Piala Liga
Pemain Berusia 19 Tahun Ini Sukses Curi Perhatian di Final Piala Liga
Phil Foden sukses mencuri perhatian di final Piala Liga. Pemain berusia 19 tahun ini siap bersaing dengan seniornya Kevin De Bruyne dan David Silva
Penulis: Rusna Djanur Buana | Editor: Rusna Djanur Buana
Final Piala Liga menjadi panggung bagi Phil Foden. Gelandang Manchester City berusia 19 tahun itu menjadi Man of the Match ketika Citizen menang 2-1 atas Aston Villa di final Piala Liga di Wembley Stadium.
Ini adalah kali ketiga Manchester City memenangi Piala Liga secara beruntun. Meski tidak mencetak gol Foden membuat asis menggunakan kepala untuk gol pembuka City yang dikoleksi Sergio Aguero. Foden juga menjadi dirigen orkestra serangan City sepanjang laga.
"Sehari sebelum laga pelatih (Pep Guardiola) membri tahu saya akan jadi starter. Ketika itu kami sedang mendengarkan taktik yang akan digunakan melawan Villa. Saya menjadi tak sabar dan hari ini menjadi laga yang tidak terlupakan," kata Foden.
"Setiap menit saya mencoba memberikan yang terbaik. Persaingan di lini tengah City sangat ketat, Anda bisa melihat di sana ada Kevin de Bruyne dan David Silva. Jadi saya harus memanfaatkan setiap kesempatan yang diberikan pelatih," imbuhnya.
Tentu bukan sebuah kebetulan ketika Foden berada di sisi kanan David Silva ketika sang kapten menggangkat trofi Piala Liga.
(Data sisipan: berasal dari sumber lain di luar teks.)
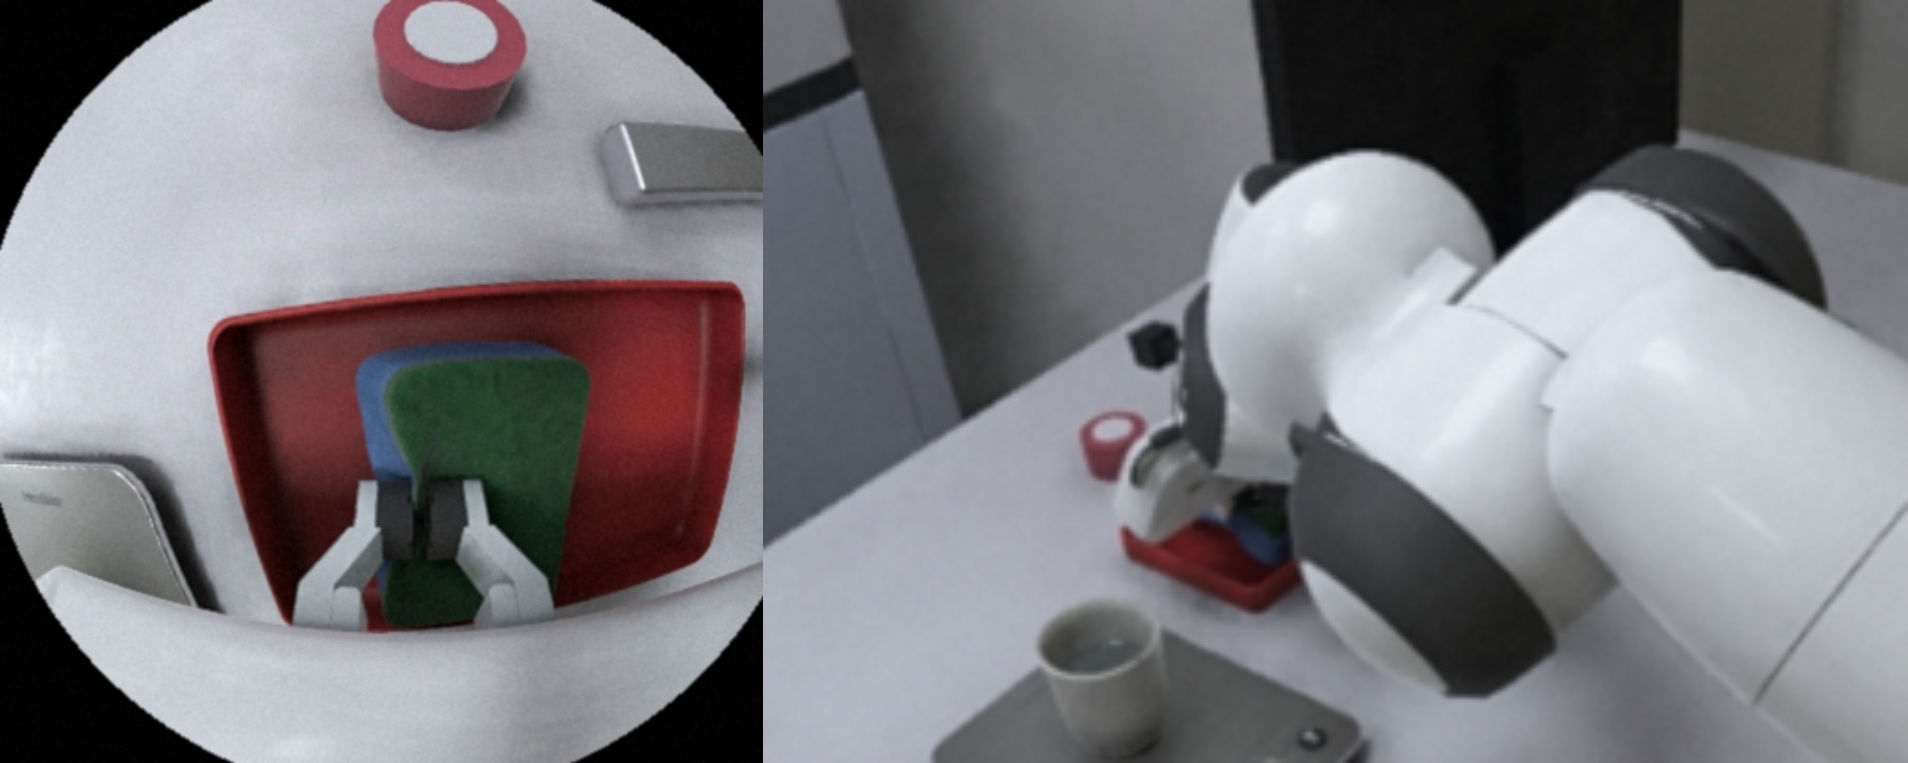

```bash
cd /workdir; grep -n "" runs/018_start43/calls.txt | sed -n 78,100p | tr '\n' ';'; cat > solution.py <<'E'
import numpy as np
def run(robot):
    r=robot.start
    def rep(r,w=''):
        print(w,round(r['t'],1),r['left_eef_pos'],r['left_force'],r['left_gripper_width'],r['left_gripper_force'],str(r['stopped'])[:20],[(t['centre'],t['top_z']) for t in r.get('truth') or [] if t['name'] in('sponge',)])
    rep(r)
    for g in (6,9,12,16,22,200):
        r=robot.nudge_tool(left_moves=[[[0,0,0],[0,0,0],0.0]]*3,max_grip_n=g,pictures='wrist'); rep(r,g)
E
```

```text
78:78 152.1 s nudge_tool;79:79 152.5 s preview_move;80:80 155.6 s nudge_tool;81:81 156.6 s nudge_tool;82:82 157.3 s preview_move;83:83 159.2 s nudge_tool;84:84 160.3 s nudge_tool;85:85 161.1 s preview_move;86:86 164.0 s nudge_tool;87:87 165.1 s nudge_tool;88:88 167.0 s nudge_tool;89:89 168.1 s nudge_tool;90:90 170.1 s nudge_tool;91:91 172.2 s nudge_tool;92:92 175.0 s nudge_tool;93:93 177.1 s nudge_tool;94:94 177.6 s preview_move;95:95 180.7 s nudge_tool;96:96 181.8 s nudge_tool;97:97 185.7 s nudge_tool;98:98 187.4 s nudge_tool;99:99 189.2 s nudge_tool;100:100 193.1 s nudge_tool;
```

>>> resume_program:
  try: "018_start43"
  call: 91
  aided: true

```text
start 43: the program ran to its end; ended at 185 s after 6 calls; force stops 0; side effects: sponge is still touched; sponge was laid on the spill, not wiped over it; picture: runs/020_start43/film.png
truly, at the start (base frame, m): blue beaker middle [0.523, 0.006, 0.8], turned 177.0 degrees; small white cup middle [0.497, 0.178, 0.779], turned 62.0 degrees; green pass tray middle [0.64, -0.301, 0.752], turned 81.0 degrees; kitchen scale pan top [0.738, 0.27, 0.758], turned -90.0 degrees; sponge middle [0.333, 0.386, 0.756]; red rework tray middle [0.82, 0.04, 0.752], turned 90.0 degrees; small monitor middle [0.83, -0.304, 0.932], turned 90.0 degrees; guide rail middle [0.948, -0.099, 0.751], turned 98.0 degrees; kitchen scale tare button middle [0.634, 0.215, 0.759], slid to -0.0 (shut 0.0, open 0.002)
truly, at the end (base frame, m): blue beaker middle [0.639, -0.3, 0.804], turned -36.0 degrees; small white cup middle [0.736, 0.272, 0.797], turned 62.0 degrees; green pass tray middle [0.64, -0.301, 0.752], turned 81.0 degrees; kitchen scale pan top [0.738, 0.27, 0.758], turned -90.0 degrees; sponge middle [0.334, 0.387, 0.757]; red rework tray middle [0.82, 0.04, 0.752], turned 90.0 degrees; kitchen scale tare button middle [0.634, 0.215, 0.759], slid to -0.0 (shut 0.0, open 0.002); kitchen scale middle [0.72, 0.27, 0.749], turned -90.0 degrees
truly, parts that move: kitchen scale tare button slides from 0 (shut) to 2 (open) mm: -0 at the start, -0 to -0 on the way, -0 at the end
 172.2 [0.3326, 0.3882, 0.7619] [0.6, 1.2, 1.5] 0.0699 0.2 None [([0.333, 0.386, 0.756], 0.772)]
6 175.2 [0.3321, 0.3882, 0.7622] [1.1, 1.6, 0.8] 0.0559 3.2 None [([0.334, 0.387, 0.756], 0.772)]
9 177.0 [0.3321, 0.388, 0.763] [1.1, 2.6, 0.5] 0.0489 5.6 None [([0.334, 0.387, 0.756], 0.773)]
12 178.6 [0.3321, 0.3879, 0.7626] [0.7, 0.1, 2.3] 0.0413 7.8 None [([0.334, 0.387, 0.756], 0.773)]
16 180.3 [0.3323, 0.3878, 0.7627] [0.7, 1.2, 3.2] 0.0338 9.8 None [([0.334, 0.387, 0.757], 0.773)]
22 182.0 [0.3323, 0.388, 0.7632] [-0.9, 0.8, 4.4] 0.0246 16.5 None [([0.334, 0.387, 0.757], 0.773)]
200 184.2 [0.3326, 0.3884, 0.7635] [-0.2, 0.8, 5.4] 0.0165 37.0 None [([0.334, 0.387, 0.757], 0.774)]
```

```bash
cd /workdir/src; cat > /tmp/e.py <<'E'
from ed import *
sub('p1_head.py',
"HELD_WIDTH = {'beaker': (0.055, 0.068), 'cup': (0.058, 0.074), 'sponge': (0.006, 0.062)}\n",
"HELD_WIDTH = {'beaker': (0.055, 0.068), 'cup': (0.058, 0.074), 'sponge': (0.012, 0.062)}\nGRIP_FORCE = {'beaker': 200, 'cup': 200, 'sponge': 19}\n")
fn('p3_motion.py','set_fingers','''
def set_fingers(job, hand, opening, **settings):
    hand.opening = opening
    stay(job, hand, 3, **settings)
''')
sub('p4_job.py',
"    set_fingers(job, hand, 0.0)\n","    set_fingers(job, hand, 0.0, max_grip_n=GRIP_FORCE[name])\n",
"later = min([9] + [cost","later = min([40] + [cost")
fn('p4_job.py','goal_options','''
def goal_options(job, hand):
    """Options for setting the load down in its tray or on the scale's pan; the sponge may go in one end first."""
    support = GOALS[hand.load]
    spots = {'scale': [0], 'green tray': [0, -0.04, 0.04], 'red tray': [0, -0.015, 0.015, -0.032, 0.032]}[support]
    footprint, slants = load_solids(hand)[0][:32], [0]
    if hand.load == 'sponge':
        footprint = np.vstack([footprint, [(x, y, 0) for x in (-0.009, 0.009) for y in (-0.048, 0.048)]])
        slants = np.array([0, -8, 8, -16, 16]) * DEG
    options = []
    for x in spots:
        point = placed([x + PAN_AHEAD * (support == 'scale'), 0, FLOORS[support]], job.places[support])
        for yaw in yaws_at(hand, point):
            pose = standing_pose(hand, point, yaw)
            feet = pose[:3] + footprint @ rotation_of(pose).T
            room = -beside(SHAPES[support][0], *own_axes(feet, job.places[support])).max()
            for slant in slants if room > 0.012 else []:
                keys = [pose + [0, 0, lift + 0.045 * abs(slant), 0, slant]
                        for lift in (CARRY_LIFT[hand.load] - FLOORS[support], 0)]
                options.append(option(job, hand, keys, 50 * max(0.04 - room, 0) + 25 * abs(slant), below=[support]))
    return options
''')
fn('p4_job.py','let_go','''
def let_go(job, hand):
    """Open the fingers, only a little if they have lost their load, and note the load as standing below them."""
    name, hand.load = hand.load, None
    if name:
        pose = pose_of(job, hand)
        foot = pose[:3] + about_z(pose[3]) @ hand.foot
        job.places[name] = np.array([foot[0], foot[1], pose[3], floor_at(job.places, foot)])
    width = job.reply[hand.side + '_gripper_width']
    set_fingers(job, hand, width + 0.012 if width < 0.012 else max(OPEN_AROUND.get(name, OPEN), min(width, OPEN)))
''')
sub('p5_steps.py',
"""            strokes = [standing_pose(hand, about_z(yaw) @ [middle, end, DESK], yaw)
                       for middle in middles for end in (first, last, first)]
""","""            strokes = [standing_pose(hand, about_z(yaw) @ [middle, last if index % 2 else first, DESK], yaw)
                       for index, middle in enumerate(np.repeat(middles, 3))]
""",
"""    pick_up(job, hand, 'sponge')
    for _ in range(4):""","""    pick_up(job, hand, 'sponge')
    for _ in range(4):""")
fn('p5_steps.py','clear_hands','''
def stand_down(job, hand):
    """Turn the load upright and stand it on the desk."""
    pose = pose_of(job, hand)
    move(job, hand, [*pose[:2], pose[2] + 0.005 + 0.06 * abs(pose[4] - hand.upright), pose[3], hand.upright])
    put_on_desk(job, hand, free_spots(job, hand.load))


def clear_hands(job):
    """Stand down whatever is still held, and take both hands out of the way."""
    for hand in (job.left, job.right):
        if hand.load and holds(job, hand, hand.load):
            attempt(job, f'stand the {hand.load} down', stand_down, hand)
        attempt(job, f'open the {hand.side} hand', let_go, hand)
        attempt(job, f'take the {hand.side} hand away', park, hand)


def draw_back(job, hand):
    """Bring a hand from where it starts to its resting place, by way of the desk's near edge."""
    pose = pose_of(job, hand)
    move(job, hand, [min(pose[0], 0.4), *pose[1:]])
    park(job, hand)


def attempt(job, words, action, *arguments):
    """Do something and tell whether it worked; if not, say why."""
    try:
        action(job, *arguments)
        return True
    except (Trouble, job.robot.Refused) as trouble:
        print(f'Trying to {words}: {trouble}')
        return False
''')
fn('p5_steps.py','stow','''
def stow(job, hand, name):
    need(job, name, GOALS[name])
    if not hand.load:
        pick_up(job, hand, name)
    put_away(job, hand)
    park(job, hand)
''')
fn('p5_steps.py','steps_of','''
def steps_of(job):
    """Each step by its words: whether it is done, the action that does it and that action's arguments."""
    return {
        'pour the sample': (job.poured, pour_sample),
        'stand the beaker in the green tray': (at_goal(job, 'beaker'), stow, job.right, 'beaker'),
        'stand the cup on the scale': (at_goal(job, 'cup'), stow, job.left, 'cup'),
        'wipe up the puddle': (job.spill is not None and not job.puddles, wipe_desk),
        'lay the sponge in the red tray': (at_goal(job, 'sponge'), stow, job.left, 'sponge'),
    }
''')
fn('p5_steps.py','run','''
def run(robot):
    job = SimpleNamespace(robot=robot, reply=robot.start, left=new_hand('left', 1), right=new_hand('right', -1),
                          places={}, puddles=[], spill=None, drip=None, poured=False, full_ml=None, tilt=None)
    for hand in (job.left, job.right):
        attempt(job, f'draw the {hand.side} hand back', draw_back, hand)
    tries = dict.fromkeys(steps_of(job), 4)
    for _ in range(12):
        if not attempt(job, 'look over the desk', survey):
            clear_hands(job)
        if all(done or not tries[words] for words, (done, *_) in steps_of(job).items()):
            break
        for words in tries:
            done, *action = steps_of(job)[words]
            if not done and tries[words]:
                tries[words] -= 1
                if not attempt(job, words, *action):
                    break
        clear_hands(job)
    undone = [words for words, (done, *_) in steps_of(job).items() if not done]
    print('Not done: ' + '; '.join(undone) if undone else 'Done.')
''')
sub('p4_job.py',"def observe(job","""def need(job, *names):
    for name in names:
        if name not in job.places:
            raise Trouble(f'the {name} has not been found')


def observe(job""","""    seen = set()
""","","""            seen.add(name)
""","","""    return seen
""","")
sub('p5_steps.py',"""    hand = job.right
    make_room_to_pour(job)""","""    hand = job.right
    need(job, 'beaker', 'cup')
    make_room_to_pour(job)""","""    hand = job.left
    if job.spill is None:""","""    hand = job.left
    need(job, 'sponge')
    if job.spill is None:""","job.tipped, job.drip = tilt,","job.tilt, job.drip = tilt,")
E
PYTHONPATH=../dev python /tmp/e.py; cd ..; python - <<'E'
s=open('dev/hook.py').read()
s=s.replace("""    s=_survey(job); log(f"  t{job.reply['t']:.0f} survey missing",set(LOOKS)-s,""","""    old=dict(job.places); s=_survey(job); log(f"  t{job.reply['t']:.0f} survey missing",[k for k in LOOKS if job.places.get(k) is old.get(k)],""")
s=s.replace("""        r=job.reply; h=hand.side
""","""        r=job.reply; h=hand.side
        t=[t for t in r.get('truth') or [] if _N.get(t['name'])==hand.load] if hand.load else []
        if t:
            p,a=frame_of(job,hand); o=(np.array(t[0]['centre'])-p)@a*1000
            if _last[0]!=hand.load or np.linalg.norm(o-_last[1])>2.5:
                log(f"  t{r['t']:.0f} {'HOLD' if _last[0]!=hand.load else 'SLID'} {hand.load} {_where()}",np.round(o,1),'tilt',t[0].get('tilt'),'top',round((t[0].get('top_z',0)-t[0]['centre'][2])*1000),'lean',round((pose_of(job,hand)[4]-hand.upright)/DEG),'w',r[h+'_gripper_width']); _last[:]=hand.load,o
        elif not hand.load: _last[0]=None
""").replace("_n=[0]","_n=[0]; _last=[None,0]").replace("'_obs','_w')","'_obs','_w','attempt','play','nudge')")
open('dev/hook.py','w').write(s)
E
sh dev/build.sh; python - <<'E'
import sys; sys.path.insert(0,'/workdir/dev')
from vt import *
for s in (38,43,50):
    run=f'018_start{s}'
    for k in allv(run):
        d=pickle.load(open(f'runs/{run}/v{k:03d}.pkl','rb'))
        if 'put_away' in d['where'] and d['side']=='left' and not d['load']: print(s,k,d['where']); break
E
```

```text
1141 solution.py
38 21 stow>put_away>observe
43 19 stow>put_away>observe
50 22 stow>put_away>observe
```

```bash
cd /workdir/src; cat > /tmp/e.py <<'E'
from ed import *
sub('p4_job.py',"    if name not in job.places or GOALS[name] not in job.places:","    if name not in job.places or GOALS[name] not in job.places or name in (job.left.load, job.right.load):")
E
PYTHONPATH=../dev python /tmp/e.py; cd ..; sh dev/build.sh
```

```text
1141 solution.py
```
Itu menjadi indikasi kuat bahwa peran Foden sangat penting dalam laga tersebut.
Jebolan akademi City ini telah bermain di 60 laga bersama tim senior dan mencetak sepuluh gol plus sembilan asis. Pada laga kemarin, dia menyelesaikan tiga dari empat dribel, 90 persen umpannya terukur termasuk dua umpan kunci, dan menang tujuh dari sepuluh kali duel.
City harus bekerja keras mengamankan bintang masa depan itu jika mereka gagal tampil di level Eropa selama dua musim ke depan. Seperti diketahui City sedang mengajukan banding atas hukuman UEFA akibat melanggar aturan financial fair play.
Sementara itu, Guardiola meminta timnya tidak larut dalam kegembiraan. Pasalnya masih ada beberapa laga krusial yang harus mereka selesaikan. Di bawah besutan Guardiola, City memenangi 11 trofi domestik, namun belum pernah menjadi juara di Liga Champions.
"Kecuali Liga Champions, kami melewati beberapa musim terakhir dengan sangat baik. Kini saat melakukan pemulihan, tidak ada istirahat tidak ada perayaan. Dalam beberapa pekan ke depan ada beberapa laga berat melawan Sheffield Wednesday, Manchester United, Burnley, dan kemudian melawan Real Madrid di Liga Champions," kata Guardiola.
:quality(30):format(webp):focal(0.5x0.5:0.5x0.5)/wartakota/foto/bank/originals/phil-foden-dan-rebecca-cooke.jpg)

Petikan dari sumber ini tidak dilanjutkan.